Here, Khersonskii’s tongue-in-cheek mention of “revenge” fails to account for the far more deliberate and nuanced bilingual practice he enacts elsewhere. The predominance of posts containing Russian and Ukrainian versions of the same content suggests that these two languages can co-exist within the minds of a bilingual poet-blogger and his audience alike. When the poet polemically inserts inconsistencies in a bi- or multilingual post, these playfully undermine claims of Russian imperialism, but otherwise have little to do with any sort of “revenge.” Rather, Khersonskii uses self-translation and bilingual blogging as a form of conflict management. Couching even polemical zingers in irony and playful paradox, Khersonskii privileges linguistic performance over direct attack.
On the other hand, Khersonskii’s insistence on the obligation to master (and even love) Ukrainian as a state language, which he repeated following the adoption of a new Ukrainian language law in 2019, seems to discard flexibility in favor of a more radical stance. Here, he approaches the programmatic code-switching of other formerly Russophone Ukrainian writers like Vladimir Rafeenko, who have recently switched to Ukrainian exclusively.
For a professional writer to begin code-switching for the first time at age 66 is highly unusual. Even more remarkable is the shift in Khersonskii’s translation practice from B → A (foreign to native) to A → B (native to foreign). His formerly monolingual Facebook page, where the proportion of Russian-language content decreased by about a third by 2018-2019, also underwent a quite atypical code-switching. Rather than shifting from a “minor” language to a “hegemonic” one, as prevailing trends in self-translation studies would dictate, Khersonskii moved from Russian—dominant globally, online, and in Odesa at the time—to Ukrainian. He thus presents a seminal example of the rare strategy of anti-hegemonic code-switching.

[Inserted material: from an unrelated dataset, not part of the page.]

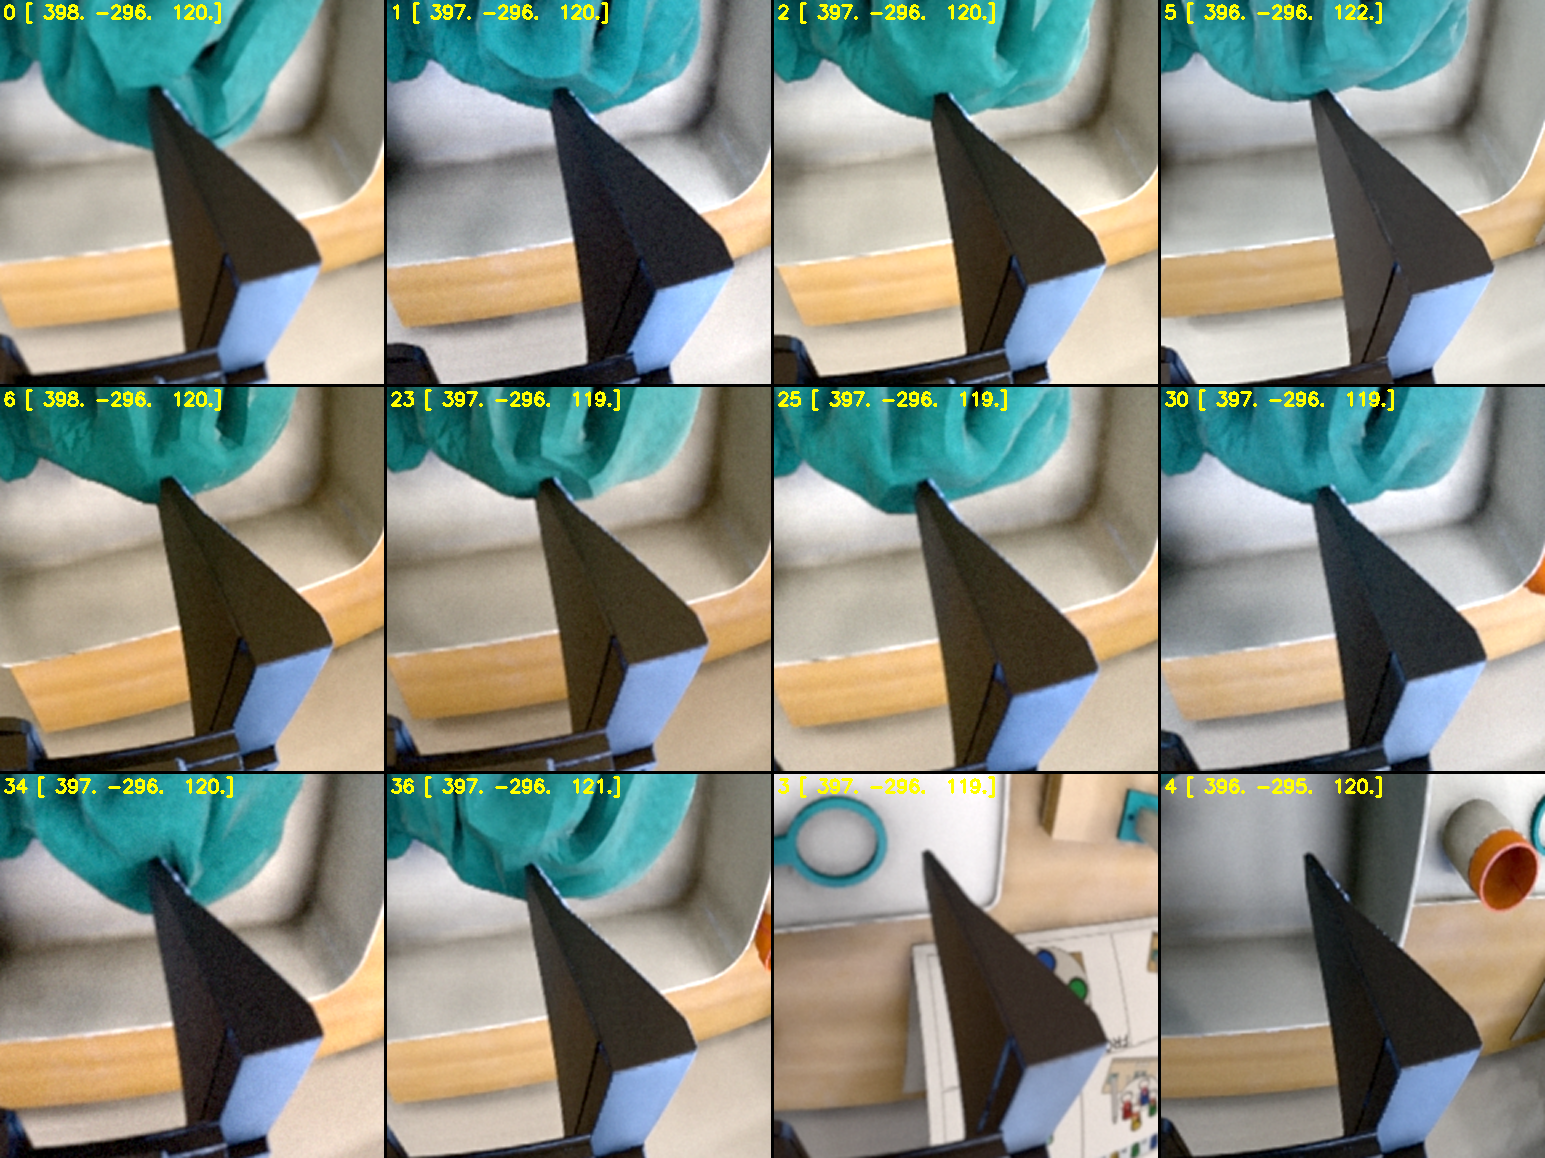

Especially unusual is that Khersonskii’s digital code-switching defies the linguistic majority in his offline home, predominantly Russophone Odesa. Kersonskii’s code-switching thus targets a delocalized virtual audience, sending ideological signals toward the imagined community of a not only civically, but also “state-linguistically” Ukrainian nation. Taken together, Khersonskii’s posts thus imagine a future multilingual society that recognizes the civic obligation of understanding and speaking the single state language—Ukrainian. His own bilingualism, meanwhile, helps mitigate mounting language conflict by modeling flexibility within individual linguistic practice.